WBR LAW Team

Meet our Company Law team

Roy Botterill is a highly respected and experienced corporate lawyer, specialising in company sales, purchases, and reorganisations. He describes himself as a “no-nonsense” corporate lawyer who relishes a challenge, with a strong reputation for creativity and a focus on finding innovative solutions to complex problems.

Working alongside him, Raksha Aggarwal supports the team as Solicitor and Assistant Legal Counsel, bringing her expertise and dedication to ensure clients receive comprehensive and effective legal advice. Together, they provide a robust and solution-driven Company Law service.

 

Roy Botterill

Director of Law and Legal Counsel

Roy Botterill, Director of Law and Group Legal Counsel

Roy Botterill
Director of Law and Legal Counsel

Roy is a practical, no-nonsense corporate attorney who employs a creative approach when solving client problems. With over three decades of experience in company law, he’s developed a stellar reputation for managing intricate group demergers, reorganizations, capital reductions, and company reconstructions. Overseeing and training a team from 2021 to 2024, Roy completed upwards of three hundred company restructurings, becoming a go-to resource for these types of operations.

In addition to his legal expertise, Roy is also a licensed insolvency practitioner, which provides him with a unique perspective on group restructuring even though he doesn’t operate in this capacity.

Roy dedicates his practice to assisting owner-operated and family businesses with their business sales and purchases, as well as refining their internal structures and strategies.

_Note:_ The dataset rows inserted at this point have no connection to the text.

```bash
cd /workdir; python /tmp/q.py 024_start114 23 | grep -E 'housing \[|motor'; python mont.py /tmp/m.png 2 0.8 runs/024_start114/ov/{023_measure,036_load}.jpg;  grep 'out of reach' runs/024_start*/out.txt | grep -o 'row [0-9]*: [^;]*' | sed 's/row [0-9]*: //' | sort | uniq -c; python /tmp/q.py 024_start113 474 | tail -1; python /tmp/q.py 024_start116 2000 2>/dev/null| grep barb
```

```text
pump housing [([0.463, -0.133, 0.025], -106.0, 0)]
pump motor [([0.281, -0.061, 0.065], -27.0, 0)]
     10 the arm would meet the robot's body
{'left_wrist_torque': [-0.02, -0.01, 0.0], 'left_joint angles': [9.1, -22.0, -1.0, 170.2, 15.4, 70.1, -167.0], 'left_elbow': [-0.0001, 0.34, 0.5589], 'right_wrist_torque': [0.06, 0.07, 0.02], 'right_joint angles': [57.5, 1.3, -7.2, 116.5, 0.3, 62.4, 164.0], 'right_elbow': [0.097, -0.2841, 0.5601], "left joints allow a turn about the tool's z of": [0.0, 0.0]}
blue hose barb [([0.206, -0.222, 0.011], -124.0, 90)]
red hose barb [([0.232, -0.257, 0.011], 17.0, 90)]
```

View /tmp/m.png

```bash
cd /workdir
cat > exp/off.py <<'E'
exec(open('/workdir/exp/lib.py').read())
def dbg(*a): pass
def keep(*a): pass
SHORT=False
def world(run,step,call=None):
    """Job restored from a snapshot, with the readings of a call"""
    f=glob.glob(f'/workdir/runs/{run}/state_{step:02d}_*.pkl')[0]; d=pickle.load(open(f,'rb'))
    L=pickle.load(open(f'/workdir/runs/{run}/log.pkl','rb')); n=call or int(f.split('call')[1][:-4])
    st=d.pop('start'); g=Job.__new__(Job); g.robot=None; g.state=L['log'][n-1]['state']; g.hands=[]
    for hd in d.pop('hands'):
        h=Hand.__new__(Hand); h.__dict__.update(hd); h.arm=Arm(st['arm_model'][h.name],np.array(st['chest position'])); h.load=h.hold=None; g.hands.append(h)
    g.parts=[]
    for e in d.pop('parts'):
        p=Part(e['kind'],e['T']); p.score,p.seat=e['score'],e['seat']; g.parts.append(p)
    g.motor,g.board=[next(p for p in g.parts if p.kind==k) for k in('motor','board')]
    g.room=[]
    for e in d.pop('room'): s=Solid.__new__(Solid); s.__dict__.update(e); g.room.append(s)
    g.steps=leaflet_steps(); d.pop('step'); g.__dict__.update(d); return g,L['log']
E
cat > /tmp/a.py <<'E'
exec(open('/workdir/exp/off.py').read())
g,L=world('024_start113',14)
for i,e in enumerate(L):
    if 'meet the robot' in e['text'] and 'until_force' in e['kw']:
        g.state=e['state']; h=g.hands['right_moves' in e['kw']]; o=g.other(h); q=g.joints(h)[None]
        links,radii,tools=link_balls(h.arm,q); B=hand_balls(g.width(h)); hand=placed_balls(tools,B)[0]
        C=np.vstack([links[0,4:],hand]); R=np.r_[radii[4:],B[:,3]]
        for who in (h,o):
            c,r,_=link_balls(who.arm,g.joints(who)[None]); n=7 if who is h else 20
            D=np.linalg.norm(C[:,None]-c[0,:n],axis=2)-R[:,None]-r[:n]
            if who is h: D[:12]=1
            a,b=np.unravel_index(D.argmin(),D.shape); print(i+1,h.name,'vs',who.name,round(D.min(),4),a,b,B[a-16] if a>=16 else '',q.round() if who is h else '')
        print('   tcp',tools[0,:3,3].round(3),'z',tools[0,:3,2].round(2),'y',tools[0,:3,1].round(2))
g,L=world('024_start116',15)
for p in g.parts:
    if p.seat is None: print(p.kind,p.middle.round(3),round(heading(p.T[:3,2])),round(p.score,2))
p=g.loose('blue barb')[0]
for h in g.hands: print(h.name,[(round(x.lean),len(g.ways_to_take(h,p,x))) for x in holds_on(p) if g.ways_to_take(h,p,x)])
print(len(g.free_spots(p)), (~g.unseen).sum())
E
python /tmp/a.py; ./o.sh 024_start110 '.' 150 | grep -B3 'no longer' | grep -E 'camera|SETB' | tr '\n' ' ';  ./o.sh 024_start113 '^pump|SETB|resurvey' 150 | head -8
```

Roy has held notable positions such as the Chairman of Leicestershire Business Voice for three years and served as both deputy Chairman and Chief Judge of the Leicestershire Business Awards for nine years. His role on the RGF Regional Development Fund from 2016 to 2019 involved awarding substantial grants to East Midlands companies for expansion and employment.

Roy has been recognized by The Legal 500, marking his entry into their Hall of Fame from 2018 to 2024, and consistently being named a top individual in the East Midlands legal scene.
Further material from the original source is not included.